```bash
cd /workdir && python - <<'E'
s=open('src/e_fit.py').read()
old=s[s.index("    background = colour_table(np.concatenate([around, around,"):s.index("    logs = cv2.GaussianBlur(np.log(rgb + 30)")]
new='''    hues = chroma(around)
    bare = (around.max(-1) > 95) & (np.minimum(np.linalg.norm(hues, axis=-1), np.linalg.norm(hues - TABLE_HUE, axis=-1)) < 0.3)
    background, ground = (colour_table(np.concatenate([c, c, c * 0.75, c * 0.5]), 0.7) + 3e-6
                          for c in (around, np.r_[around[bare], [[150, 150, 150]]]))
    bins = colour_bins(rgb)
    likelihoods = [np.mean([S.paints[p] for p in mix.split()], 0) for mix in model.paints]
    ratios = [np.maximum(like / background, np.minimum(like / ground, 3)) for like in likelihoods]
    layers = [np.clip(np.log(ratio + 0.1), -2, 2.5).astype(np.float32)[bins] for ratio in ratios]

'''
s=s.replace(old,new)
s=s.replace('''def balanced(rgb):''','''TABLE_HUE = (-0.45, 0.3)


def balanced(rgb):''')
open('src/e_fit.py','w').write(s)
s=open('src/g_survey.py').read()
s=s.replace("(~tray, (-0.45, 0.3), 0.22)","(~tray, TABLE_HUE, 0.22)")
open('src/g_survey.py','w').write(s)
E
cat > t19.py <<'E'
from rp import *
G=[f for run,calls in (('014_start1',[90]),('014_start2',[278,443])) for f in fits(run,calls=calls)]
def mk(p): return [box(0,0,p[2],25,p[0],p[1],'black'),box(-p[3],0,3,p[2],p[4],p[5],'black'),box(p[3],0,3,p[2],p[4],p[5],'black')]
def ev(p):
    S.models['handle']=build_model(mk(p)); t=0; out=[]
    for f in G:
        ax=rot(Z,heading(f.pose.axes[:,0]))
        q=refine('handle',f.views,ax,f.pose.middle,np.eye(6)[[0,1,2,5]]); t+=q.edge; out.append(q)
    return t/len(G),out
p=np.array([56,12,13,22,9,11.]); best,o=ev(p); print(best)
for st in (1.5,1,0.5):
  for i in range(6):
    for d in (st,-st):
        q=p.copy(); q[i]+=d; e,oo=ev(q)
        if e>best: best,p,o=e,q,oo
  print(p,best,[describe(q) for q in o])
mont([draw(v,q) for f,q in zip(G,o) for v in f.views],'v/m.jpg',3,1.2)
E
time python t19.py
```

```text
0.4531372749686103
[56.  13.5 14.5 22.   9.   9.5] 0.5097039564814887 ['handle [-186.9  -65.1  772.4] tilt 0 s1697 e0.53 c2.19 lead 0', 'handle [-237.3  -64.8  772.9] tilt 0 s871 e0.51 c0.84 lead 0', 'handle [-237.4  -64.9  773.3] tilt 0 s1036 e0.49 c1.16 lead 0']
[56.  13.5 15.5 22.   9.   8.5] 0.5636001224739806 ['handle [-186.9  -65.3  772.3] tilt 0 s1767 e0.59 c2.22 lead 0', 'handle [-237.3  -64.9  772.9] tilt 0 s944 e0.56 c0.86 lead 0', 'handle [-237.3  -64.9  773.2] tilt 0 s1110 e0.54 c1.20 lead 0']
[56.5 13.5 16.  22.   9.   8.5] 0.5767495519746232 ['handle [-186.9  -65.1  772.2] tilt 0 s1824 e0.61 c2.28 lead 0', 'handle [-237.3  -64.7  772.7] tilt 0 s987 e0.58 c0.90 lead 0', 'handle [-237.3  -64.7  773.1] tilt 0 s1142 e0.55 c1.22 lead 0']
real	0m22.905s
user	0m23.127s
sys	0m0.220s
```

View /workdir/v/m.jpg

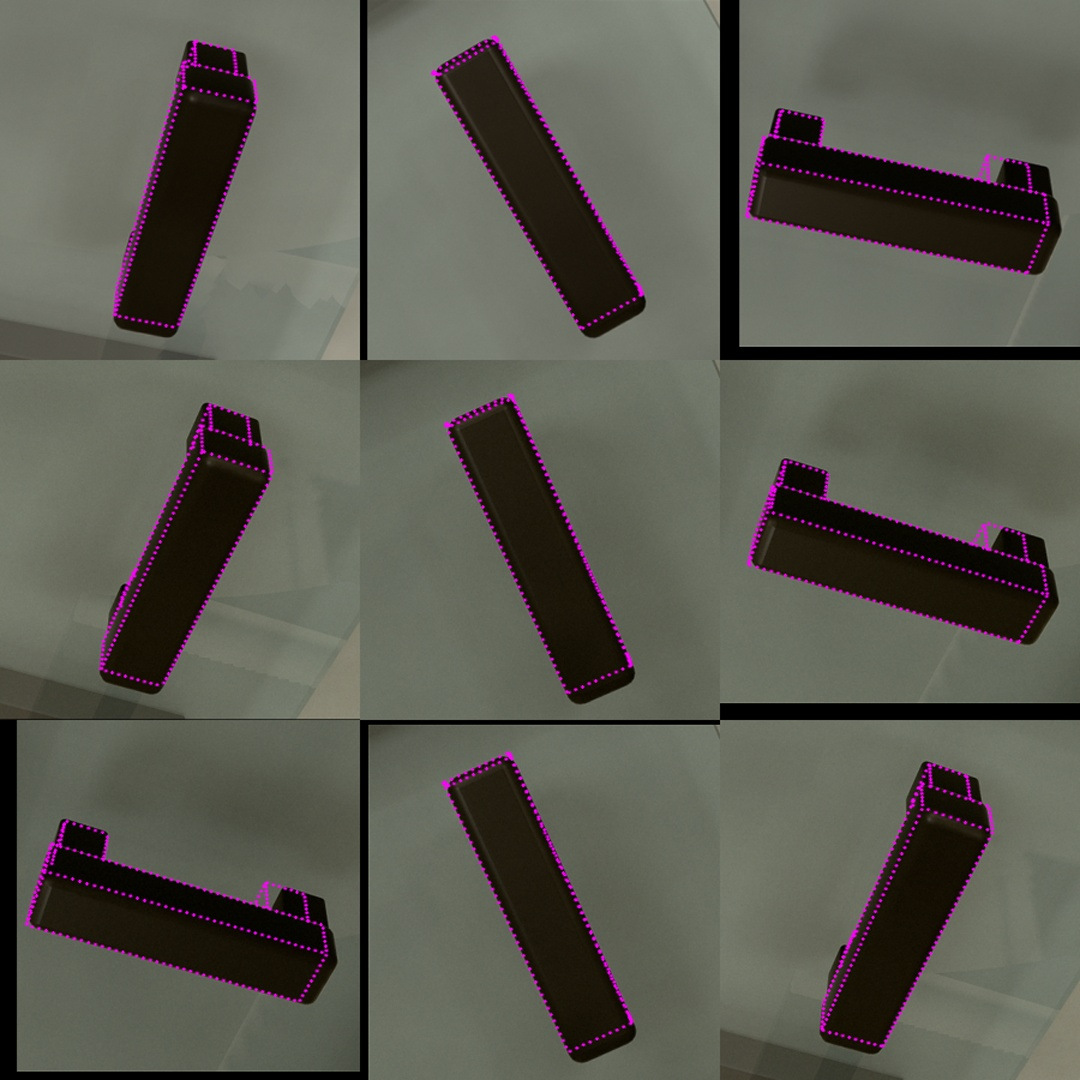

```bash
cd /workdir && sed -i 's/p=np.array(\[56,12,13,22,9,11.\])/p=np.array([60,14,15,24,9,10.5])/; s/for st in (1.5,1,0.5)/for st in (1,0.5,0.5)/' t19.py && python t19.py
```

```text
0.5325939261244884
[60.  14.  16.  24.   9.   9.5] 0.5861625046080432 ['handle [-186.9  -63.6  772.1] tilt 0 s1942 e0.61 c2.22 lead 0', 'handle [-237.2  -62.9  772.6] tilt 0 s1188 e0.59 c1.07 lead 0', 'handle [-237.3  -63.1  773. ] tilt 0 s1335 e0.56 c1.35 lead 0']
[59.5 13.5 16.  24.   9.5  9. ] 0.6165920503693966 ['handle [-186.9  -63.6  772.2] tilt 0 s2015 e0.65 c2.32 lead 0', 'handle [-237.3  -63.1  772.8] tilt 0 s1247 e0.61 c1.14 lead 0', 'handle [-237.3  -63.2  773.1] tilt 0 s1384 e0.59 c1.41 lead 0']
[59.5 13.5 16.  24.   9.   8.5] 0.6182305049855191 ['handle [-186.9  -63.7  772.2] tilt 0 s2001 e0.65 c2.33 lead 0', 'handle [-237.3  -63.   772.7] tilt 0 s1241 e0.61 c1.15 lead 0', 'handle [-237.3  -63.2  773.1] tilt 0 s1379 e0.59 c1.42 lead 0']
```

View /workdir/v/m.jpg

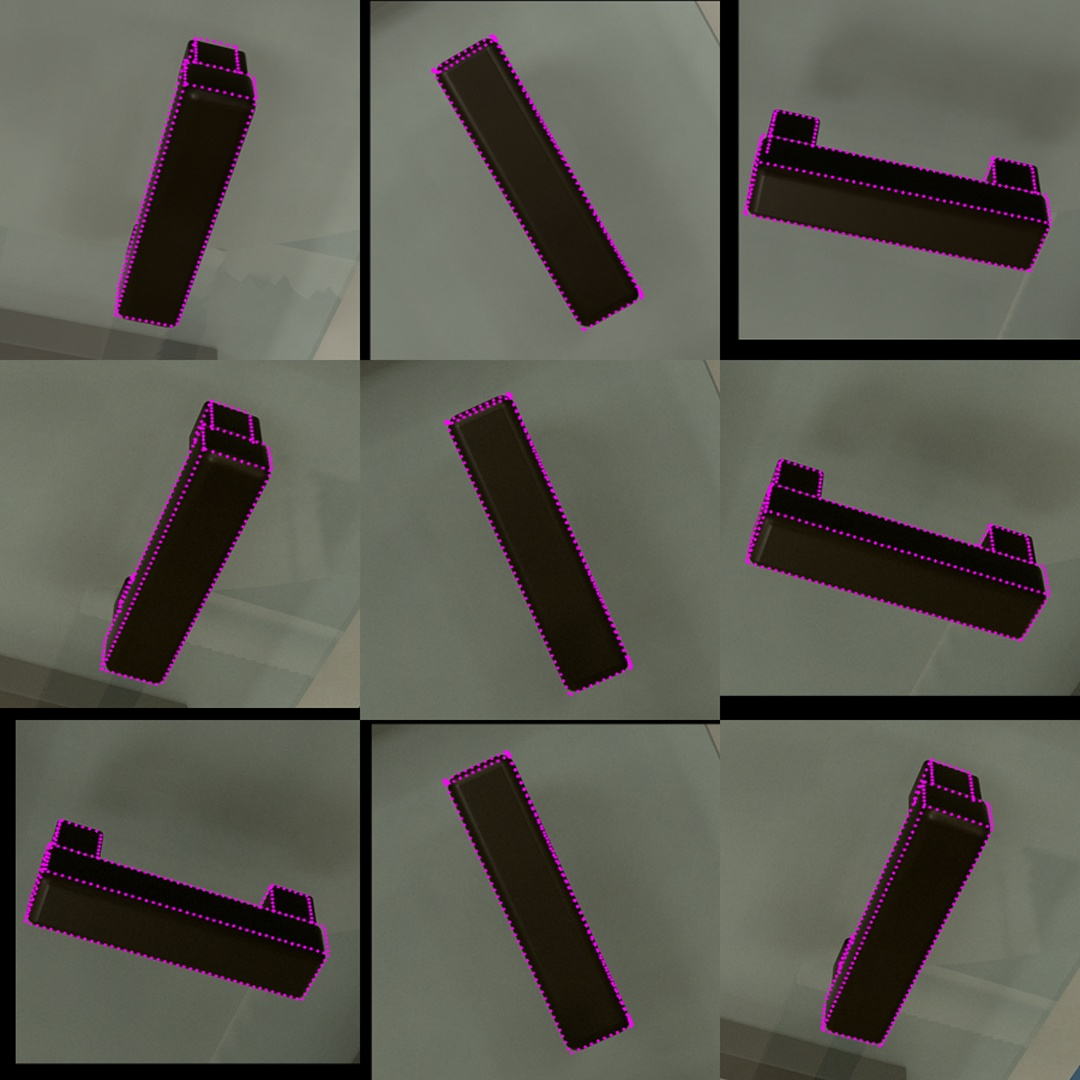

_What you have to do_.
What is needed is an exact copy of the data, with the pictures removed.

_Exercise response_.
```bash
cd /workdir && python - <<'E'
s=open('src/e_fit.py').read()
old=s[s.index("    background = colour_table(np.concatenate([around, around,"):s.index("    logs = cv2.GaussianBlur(np.log(rgb + 30)")]
new='''    hues = chroma(around)
    bare = (around.max(-1) > 95) & (np.minimum(np.linalg.norm(hues, axis=-1), np.linalg.norm(hues - TABLE_HUE, axis=-1)) < 0.3)
    background, ground = (colour_table(np.concatenate([c, c, c * 0.75, c * 0.5]), 0.7) + 3e-6
                          for c in (around, np.r_[around[bare], [[150, 150, 150]]]))
    bins = colour_bins(rgb)
    likelihoods = [np.mean([S.paints[p] for p in mix.split()], 0) for mix in model.paints]
    ratios = [np.maximum(like / background, np.minimum(like / ground, 3)) for like in likelihoods]
    layers = [np.clip(np.log(ratio + 0.1), -2, 2.5).astype(np.float32)[bins] for ratio in ratios]

'''
s=s.replace(old,new)
s=s.replace('''def balanced(rgb):''','''TABLE_HUE = (-0.45, 0.3)


def balanced(rgb):''')
open('src/e_fit.py','w').write(s)
s=open('src/g_survey.py').read()
s=s.replace("(~tray, (-0.45, 0.3), 0.22)","(~tray, TABLE_HUE, 0.22)")
open('src/g_survey.py','w').write(s)
E
cat > t19.py <<'E'
from rp import *
G=[f for run,calls in (('014_start1',[90]),('014_start2',[278,443])) for f in fits(run,calls=calls)]
def mk(p): return [box(0,0,p[2],25,p[0],p[1],'black'),box(-p[3],0,3,p[2],p[4],p[5],'black'),box(p[3],0,3,p[2],p[4],p[5],'black')]
def ev(p):
    S.models['handle']=build_model(mk(p)); t=0; out=[]
    for f in G:
        ax=rot(Z,heading(f.pose.axes[:,0]))
        q=refine('handle',f.views,ax,f.pose.middle,np.eye(6)[[0,1,2,5]]); t+=q.edge; out.append(q)
    return t/len(G),out
p=np.array([56,12,13,22,9,11.]); best,o=ev(p); print(best)
for st in (1.5,1,0.5):
  for i in range(6):
    for d in (st,-st):
        q=p.copy(); q[i]+=d; e,oo=ev(q)
        if e>best: best,p,o=e,q,oo
  print(p,best,[describe(q) for q in o])
mont([draw(v,q) for f,q in zip(G,o) for v in f.views],'v/m.jpg',3,1.2)
E
time python t19.py
```

```text
0.4531372749686103
[56.  13.5 14.5 22.   9.   9.5] 0.5097039564814887 ['handle [-186.9  -65.1  772.4] tilt 0 s1697 e0.53 c2.19 lead 0', 'handle [-237.3  -64.8  772.9] tilt 0 s871 e0.51 c0.84 lead 0', 'handle [-237.4  -64.9  773.3] tilt 0 s1036 e0.49 c1.16 lead 0']
[56.  13.5 15.5 22.   9.   8.5] 0.5636001224739806 ['handle [-186.9  -65.3  772.3] tilt 0 s1767 e0.59 c2.22 lead 0', 'handle [-237.3  -64.9  772.9] tilt 0 s944 e0.56 c0.86 lead 0', 'handle [-237.3  -64.9  773.2] tilt 0 s1110 e0.54 c1.20 lead 0']
[56.5 13.5 16.  22.   9.   8.5] 0.5767495519746232 ['handle [-186.9  -65.1  772.2] tilt 0 s1824 e0.61 c2.28 lead 0', 'handle [-237.3  -64.7  772.7] tilt 0 s987 e0.58 c0.90 lead 0', 'handle [-237.3  -64.7  773.1] tilt 0 s1142 e0.55 c1.22 lead 0']
real	0m22.905s
user	0m23.127s
sys	0m0.220s
```

View /workdir/v/m.jpg


```bash
cd /workdir && sed -i 's/p=np.array(\[56,12,13,22,9,11.\])/p=np.array([60,14,15,24,9,10.5])/; s/for st in (1.5,1,0.5)/for st in (1,0.5,0.5)/' t19.py && python t19.py
```

```text
0.5325939261244884
[60.  14.  16.  24.   9.   9.5] 0.5861625046080432 ['handle [-186.9  -63.6  772.1] tilt 0 s1942 e0.61 c2.22 lead 0', 'handle [-237.2  -62.9  772.6] tilt 0 s1188 e0.59 c1.07 lead 0', 'handle [-237.3  -63.1  773. ] tilt 0 s1335 e0.56 c1.35 lead 0']
[59.5 13.5 16.  24.   9.5  9. ] 0.6165920503693966 ['handle [-186.9  -63.6  772.2] tilt 0 s2015 e0.65 c2.32 lead 0', 'handle [-237.3  -63.1  772.8] tilt 0 s1247 e0.61 c1.14 lead 0', 'handle [-237.3  -63.2  773.1] tilt 0 s1384 e0.59 c1.41 lead 0']
[59.5 13.5 16.  24.   9.   8.5] 0.6182305049855191 ['handle [-186.9  -63.7  772.2] tilt 0 s2001 e0.65 c2.33 lead 0', 'handle [-237.3  -63.   772.7] tilt 0 s1241 e0.61 c1.15 lead 0', 'handle [-237.3  -63.2  773.1] tilt 0 s1379 e0.59 c1.42 lead 0']
```

View /workdir/v/m.jpg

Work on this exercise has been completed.